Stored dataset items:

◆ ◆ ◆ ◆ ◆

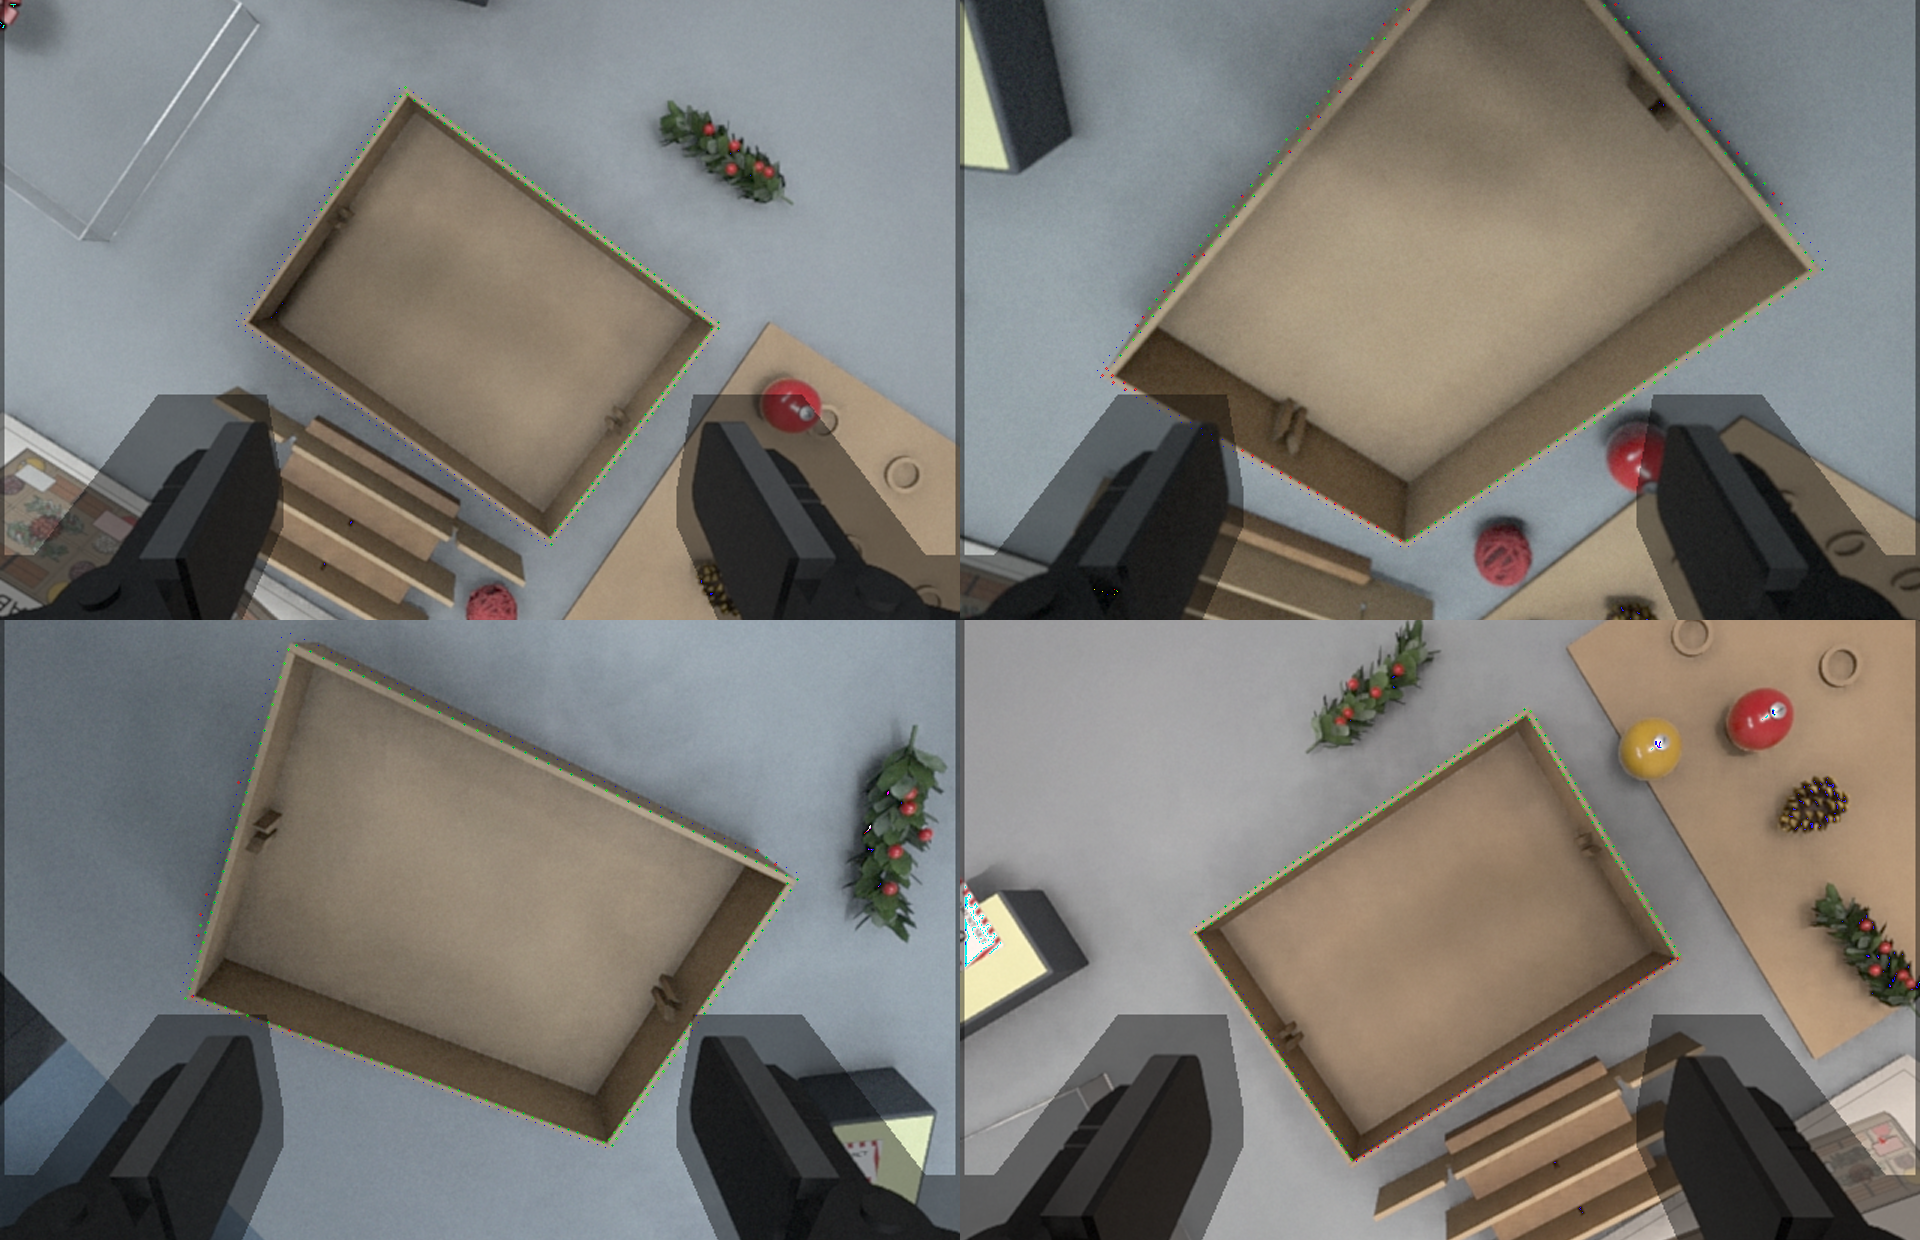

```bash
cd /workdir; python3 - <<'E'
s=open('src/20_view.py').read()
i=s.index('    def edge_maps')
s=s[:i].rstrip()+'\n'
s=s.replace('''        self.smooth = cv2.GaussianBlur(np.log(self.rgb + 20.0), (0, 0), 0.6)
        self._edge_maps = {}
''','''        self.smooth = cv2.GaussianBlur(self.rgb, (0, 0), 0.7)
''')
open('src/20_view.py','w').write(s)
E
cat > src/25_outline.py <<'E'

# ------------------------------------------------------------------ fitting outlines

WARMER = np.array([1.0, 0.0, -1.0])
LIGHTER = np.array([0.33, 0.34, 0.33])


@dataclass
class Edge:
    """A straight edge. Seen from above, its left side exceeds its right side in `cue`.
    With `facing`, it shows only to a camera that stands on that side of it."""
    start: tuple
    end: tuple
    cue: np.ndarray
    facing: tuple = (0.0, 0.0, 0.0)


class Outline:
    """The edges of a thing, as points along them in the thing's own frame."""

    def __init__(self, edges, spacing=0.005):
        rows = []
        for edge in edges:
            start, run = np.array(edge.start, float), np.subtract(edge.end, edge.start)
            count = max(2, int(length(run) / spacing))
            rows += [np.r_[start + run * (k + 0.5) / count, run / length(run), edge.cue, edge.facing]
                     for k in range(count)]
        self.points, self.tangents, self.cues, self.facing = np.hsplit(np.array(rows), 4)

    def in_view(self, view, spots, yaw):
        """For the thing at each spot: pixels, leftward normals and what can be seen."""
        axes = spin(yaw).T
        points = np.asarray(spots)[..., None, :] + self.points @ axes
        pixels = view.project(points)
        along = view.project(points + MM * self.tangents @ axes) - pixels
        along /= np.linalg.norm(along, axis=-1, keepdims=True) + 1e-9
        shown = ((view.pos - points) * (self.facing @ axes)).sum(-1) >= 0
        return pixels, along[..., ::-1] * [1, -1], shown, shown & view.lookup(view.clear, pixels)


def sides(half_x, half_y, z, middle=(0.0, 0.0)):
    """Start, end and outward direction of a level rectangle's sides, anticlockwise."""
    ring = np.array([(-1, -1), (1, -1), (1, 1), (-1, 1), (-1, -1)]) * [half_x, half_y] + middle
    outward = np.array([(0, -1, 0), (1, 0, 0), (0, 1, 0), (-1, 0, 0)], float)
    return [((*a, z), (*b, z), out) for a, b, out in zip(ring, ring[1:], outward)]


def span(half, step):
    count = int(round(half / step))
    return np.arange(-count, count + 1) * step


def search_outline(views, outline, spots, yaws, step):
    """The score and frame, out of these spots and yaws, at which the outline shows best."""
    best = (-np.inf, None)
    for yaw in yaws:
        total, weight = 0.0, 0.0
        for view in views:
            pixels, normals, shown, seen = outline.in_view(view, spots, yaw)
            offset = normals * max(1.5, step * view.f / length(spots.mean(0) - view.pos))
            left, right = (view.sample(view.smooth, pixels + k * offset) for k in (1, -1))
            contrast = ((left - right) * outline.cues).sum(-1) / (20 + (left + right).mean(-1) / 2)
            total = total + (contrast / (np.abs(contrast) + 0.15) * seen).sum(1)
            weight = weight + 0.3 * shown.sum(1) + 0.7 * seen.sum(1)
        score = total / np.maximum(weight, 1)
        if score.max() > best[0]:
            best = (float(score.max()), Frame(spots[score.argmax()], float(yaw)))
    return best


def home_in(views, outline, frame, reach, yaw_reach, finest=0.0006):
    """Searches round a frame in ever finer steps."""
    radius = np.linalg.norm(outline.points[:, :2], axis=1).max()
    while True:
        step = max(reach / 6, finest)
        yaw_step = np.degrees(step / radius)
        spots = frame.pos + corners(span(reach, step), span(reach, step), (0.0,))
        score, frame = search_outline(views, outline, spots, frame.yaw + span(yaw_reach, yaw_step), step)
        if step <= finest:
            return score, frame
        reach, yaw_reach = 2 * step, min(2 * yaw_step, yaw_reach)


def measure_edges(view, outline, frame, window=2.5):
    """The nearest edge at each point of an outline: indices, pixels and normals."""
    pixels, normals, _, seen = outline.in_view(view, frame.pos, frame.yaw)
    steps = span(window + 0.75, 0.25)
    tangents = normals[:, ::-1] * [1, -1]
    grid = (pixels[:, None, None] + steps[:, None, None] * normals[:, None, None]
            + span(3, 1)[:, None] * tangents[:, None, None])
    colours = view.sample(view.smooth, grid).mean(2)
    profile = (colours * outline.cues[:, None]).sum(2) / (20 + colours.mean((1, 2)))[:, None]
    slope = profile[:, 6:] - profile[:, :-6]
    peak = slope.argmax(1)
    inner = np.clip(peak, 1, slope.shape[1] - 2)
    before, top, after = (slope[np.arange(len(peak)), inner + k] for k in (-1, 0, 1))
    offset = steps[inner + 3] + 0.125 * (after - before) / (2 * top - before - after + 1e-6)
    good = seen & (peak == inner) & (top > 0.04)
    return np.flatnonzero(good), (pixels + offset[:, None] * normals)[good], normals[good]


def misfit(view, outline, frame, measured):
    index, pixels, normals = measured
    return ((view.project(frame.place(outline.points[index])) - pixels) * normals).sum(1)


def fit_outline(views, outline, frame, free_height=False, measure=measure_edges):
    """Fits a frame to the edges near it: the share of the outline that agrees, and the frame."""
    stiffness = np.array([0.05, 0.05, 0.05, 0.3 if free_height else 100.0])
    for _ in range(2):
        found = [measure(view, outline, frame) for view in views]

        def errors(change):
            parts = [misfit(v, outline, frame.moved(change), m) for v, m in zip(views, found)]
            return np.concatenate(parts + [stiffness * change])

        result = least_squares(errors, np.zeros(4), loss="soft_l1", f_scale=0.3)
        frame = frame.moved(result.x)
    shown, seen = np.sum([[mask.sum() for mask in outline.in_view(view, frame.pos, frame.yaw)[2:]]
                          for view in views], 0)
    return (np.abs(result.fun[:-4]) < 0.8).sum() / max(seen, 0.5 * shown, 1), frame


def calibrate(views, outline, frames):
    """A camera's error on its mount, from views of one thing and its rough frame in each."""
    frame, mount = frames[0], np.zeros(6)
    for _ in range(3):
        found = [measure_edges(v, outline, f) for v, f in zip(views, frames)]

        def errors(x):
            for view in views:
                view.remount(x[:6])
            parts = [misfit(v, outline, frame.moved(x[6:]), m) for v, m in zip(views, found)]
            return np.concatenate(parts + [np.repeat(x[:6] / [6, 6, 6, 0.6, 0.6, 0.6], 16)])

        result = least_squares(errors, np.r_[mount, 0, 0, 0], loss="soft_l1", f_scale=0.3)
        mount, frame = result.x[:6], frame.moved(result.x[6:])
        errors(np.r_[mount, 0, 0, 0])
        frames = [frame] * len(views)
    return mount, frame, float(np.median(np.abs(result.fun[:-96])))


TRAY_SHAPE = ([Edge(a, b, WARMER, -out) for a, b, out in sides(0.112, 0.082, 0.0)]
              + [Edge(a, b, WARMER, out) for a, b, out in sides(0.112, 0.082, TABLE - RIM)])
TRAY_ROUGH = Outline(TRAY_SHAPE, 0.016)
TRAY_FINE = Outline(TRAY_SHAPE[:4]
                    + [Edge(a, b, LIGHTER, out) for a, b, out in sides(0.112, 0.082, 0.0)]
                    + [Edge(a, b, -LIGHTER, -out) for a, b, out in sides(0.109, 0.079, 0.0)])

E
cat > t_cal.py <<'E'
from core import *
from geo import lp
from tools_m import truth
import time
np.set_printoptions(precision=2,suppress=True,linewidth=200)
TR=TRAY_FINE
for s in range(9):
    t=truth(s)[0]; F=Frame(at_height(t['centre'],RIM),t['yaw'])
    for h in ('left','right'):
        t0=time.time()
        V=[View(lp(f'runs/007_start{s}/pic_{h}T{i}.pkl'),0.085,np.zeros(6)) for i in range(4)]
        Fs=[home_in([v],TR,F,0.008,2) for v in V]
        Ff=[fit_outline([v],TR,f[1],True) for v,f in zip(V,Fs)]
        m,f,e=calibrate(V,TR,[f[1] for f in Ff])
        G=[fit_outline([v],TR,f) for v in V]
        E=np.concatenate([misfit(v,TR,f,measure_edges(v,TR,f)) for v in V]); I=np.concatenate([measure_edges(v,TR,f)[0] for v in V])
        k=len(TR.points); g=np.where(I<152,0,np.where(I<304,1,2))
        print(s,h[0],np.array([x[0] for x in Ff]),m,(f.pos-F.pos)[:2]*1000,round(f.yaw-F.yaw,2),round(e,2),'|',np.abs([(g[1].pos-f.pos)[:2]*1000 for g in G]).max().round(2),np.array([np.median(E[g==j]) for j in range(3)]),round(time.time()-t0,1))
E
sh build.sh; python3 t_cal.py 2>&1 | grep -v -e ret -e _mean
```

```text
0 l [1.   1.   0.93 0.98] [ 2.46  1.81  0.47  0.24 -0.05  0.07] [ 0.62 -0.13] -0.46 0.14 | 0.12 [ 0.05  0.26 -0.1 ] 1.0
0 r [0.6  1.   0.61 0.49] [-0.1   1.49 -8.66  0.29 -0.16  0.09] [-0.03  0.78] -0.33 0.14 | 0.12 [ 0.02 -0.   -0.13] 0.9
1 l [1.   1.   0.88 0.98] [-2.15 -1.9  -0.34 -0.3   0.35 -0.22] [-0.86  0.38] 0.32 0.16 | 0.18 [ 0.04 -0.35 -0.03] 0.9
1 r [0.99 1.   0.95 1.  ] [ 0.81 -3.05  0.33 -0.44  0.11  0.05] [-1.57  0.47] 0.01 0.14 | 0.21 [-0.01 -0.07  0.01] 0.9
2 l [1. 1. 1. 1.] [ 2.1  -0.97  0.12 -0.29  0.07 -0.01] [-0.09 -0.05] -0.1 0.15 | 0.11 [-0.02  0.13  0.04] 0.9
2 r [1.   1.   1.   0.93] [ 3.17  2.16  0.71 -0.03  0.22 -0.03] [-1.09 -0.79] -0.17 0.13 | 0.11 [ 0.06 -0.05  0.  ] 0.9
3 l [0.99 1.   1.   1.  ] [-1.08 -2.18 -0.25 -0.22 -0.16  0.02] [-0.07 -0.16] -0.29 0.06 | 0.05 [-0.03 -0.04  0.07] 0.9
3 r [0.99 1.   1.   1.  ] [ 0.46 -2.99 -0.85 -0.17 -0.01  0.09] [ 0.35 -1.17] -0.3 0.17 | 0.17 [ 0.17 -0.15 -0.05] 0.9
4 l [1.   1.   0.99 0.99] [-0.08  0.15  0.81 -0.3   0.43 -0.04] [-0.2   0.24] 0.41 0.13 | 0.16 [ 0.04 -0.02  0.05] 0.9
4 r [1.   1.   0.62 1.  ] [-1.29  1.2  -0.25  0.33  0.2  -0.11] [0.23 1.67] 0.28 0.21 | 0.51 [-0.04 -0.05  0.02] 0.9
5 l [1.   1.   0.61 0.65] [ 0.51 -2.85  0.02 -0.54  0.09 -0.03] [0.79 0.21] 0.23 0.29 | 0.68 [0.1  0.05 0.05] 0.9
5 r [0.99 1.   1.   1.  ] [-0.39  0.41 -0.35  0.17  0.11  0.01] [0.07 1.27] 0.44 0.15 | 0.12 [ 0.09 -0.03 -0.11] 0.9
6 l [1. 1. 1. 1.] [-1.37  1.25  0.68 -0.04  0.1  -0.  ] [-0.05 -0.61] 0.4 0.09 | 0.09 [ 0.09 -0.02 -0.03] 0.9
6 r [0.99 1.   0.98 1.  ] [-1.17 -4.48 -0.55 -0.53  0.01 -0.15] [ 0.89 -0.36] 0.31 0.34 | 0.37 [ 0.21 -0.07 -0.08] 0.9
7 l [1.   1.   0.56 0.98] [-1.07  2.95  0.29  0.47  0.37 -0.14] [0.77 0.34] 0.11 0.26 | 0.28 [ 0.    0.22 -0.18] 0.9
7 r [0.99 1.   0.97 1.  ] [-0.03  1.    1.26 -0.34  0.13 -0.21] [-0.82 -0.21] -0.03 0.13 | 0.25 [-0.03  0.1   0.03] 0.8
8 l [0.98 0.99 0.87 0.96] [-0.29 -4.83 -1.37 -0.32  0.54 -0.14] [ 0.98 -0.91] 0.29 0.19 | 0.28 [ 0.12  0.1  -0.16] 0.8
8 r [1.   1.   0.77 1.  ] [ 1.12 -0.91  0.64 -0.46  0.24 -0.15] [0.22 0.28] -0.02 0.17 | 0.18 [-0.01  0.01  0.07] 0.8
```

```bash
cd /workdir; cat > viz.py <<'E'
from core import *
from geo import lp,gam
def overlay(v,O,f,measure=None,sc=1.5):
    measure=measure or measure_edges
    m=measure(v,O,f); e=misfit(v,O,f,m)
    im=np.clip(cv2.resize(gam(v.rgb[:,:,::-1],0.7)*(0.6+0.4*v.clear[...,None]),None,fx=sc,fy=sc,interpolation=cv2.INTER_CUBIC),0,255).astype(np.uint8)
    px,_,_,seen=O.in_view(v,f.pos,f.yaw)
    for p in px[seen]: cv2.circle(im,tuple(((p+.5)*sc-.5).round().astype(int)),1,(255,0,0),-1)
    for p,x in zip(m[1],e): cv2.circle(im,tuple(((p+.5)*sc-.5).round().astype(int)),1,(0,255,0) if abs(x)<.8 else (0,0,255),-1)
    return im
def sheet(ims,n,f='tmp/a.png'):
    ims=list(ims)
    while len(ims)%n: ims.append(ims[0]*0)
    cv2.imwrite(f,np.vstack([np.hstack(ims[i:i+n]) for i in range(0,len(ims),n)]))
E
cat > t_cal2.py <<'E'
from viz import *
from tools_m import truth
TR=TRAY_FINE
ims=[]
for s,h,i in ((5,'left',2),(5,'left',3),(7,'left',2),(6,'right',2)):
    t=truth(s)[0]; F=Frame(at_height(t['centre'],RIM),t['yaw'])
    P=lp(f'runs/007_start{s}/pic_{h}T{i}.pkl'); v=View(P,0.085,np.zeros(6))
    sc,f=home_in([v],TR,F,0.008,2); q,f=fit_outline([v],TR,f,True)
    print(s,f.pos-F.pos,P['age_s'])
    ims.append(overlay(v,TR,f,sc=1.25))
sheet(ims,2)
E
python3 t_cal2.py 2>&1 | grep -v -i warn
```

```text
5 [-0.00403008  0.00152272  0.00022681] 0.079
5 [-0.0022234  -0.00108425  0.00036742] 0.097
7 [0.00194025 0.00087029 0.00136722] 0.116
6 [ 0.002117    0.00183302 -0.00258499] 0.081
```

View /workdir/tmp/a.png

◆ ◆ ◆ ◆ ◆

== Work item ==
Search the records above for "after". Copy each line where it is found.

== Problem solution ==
    before, top, after = (slope[np.arange(len(peak)), inner + k] for k in (-1, 0, 1))
    offset = steps[inner + 3] + 0.125 * (after - before) / (2 * top - before - after + 1e-6)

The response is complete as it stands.